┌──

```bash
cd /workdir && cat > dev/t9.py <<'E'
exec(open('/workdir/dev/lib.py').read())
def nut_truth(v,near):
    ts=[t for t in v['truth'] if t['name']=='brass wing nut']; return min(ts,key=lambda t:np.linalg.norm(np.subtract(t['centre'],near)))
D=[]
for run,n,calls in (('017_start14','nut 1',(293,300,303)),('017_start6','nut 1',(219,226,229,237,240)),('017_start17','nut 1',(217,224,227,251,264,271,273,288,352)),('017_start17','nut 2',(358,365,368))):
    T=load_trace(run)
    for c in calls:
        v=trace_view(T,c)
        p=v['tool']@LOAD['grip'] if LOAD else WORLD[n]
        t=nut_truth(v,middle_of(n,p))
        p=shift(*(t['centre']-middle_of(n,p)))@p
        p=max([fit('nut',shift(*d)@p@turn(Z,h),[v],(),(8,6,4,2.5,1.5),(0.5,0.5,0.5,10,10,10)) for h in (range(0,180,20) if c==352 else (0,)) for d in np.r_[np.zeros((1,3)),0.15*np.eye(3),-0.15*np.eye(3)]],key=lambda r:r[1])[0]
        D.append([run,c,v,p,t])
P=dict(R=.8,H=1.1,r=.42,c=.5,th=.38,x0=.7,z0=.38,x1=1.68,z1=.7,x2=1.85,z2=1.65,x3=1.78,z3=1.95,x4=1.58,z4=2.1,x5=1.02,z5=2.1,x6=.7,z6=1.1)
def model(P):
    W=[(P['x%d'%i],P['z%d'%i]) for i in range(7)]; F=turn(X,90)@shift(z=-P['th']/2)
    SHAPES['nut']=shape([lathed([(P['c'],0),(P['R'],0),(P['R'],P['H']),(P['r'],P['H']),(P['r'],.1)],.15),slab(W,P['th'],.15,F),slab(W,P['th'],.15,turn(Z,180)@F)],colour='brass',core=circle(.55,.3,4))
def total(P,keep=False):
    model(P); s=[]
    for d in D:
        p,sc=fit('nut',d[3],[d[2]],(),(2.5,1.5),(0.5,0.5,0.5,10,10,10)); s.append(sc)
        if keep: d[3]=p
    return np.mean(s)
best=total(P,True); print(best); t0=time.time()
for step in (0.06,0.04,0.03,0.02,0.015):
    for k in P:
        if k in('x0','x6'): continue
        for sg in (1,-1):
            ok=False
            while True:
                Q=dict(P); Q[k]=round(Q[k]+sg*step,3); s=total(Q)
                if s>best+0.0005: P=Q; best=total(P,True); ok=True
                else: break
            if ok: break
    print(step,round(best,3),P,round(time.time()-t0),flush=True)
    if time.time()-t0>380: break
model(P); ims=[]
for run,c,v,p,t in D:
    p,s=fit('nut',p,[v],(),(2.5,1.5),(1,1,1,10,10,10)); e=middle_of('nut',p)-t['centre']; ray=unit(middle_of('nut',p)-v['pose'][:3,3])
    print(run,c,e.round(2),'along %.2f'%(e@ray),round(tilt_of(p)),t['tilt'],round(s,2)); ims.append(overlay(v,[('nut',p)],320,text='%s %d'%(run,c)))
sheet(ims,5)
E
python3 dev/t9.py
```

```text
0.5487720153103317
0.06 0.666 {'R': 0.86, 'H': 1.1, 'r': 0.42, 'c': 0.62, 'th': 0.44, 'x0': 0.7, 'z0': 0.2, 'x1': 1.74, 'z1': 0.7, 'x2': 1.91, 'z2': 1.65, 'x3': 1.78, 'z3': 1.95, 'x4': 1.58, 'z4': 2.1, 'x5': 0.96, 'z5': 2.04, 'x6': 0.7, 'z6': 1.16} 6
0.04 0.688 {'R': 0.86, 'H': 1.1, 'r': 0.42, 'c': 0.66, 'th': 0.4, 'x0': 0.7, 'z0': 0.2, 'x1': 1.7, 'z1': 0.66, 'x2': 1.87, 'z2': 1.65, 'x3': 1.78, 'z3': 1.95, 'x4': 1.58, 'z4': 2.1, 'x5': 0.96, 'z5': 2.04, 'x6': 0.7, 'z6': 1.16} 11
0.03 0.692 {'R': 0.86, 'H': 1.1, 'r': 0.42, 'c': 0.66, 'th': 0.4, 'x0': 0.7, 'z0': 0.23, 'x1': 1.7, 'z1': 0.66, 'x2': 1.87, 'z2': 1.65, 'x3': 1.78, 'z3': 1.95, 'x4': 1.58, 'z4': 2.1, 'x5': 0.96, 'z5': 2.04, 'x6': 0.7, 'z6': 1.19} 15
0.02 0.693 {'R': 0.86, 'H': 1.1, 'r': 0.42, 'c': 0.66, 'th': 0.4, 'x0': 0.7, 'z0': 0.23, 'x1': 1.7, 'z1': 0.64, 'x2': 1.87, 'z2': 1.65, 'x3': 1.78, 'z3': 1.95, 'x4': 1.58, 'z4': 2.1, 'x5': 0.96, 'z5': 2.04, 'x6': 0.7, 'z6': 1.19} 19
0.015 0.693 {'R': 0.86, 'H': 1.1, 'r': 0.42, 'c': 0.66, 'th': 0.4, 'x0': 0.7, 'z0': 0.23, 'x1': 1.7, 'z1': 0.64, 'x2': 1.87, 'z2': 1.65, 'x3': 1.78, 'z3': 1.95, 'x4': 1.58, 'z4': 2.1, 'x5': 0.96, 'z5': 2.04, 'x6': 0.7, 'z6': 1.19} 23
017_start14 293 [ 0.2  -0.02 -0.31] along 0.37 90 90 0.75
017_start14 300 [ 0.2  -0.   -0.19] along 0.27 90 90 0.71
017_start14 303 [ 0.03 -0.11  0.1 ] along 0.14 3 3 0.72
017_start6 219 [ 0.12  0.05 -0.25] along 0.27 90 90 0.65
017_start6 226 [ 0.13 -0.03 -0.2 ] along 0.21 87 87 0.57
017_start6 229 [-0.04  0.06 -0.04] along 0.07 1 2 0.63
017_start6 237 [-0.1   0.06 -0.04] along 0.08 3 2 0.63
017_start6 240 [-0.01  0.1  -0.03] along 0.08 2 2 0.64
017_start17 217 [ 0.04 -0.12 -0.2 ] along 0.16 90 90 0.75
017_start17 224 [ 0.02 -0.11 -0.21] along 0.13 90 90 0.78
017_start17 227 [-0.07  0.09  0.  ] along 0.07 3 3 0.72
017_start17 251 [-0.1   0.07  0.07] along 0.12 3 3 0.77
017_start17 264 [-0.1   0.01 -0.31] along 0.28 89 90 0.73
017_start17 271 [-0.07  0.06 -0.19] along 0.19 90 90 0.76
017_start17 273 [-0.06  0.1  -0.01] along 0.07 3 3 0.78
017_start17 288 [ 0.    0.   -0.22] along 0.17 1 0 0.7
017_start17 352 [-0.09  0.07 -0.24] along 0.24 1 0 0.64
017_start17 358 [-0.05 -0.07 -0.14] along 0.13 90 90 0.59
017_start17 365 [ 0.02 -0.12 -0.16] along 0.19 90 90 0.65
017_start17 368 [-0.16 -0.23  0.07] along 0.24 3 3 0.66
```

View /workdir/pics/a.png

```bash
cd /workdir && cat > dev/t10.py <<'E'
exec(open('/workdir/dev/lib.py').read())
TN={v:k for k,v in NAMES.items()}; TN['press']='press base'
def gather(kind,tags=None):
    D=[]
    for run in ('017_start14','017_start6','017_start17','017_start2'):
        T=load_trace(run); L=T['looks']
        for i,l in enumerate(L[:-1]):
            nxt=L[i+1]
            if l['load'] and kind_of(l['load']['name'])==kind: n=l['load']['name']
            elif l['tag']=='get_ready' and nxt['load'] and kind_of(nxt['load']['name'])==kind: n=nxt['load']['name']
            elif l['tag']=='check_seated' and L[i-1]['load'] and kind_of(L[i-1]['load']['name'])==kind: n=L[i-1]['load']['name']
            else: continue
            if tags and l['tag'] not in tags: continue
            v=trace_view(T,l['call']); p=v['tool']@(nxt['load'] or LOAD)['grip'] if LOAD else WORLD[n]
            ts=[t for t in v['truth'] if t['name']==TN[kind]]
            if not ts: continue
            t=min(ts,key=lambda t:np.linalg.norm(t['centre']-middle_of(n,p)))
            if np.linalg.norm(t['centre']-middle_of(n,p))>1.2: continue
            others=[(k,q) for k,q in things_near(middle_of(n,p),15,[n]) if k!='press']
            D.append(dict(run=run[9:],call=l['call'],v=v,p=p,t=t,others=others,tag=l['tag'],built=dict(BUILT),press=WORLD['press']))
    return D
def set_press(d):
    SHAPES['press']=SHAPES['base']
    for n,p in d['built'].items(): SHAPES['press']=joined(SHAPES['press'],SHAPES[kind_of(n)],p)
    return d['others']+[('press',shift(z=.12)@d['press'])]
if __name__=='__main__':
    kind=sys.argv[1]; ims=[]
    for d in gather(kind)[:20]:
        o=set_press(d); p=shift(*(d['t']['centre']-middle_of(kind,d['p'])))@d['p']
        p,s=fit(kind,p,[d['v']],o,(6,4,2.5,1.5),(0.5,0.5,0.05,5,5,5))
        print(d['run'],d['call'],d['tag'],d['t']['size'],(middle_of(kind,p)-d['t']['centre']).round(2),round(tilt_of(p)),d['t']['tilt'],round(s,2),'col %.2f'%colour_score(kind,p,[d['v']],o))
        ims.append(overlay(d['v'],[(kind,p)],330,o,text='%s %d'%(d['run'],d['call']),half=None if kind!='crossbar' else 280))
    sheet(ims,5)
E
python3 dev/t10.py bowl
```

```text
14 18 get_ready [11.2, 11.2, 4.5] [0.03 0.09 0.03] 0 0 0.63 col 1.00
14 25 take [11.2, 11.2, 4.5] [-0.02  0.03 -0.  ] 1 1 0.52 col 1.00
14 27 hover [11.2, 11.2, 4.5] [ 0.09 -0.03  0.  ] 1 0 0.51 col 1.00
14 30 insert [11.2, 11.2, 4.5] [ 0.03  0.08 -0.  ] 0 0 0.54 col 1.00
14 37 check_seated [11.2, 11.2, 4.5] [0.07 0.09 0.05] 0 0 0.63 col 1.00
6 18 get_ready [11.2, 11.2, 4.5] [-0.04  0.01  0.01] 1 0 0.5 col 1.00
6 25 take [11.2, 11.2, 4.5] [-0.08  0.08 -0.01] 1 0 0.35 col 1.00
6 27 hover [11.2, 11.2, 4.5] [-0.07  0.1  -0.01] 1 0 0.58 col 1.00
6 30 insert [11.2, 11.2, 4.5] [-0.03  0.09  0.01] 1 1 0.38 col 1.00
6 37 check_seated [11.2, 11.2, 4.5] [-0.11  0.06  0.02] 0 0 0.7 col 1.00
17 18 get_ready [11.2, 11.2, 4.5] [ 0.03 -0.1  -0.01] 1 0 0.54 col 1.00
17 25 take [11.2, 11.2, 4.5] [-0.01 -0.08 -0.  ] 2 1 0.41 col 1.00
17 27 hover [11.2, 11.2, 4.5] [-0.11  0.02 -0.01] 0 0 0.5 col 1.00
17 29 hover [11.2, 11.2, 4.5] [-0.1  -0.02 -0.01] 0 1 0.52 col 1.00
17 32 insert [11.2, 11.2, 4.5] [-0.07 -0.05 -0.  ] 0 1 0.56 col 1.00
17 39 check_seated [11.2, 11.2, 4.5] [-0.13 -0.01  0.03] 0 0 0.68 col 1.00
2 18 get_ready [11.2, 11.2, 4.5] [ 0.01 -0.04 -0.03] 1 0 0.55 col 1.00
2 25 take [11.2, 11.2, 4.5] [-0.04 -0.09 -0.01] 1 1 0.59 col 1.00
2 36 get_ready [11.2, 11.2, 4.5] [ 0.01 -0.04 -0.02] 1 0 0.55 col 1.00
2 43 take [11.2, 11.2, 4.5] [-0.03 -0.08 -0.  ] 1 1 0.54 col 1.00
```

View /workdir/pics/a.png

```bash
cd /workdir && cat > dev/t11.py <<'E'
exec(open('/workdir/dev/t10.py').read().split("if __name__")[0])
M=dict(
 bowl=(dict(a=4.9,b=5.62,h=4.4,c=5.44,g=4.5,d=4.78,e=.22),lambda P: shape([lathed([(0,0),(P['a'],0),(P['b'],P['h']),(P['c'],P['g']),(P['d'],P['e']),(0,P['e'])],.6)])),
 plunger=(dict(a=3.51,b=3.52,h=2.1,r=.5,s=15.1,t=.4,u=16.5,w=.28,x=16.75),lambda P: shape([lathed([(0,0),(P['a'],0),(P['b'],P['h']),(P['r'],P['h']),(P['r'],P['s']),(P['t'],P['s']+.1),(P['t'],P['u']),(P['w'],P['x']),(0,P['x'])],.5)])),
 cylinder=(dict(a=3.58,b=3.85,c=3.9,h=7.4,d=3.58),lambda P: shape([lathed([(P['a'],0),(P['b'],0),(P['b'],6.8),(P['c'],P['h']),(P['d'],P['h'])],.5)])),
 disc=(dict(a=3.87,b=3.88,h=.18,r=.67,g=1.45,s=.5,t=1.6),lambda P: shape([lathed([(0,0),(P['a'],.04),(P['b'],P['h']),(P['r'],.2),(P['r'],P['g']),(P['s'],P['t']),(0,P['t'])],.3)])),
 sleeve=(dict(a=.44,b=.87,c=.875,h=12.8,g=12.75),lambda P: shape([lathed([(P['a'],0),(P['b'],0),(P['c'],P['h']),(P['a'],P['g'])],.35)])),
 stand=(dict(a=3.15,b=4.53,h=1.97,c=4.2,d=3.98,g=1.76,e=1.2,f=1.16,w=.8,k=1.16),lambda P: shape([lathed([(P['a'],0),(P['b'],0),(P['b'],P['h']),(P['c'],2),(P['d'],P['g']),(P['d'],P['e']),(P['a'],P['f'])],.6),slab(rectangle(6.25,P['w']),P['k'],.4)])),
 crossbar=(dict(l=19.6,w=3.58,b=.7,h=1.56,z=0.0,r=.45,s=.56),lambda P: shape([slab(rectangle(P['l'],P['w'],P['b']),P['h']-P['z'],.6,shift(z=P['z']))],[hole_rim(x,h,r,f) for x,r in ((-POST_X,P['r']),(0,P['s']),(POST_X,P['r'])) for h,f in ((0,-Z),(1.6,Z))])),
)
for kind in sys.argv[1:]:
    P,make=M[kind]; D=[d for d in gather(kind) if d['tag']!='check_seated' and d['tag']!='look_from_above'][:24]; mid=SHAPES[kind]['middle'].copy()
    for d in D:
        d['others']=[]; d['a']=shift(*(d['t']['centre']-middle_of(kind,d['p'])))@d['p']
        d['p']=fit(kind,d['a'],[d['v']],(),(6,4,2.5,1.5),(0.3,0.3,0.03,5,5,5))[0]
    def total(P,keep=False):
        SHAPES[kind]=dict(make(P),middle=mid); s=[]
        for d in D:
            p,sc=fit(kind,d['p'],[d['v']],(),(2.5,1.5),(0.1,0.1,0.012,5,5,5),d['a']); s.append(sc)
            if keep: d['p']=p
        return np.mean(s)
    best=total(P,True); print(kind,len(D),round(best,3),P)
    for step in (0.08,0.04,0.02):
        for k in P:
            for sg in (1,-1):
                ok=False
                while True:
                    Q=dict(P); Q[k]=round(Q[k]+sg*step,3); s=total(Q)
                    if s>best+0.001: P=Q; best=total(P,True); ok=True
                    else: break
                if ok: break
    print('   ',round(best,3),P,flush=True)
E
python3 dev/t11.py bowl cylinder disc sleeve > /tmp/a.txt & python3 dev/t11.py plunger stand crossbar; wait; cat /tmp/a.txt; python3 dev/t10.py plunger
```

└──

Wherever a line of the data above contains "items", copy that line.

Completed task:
TN={v:k for k,v in NAMES.items()}; TN['press']='press base'
    for n,p in d['built'].items(): SHAPES['press']=joined(SHAPES['press'],SHAPES[kind_of(n)],p)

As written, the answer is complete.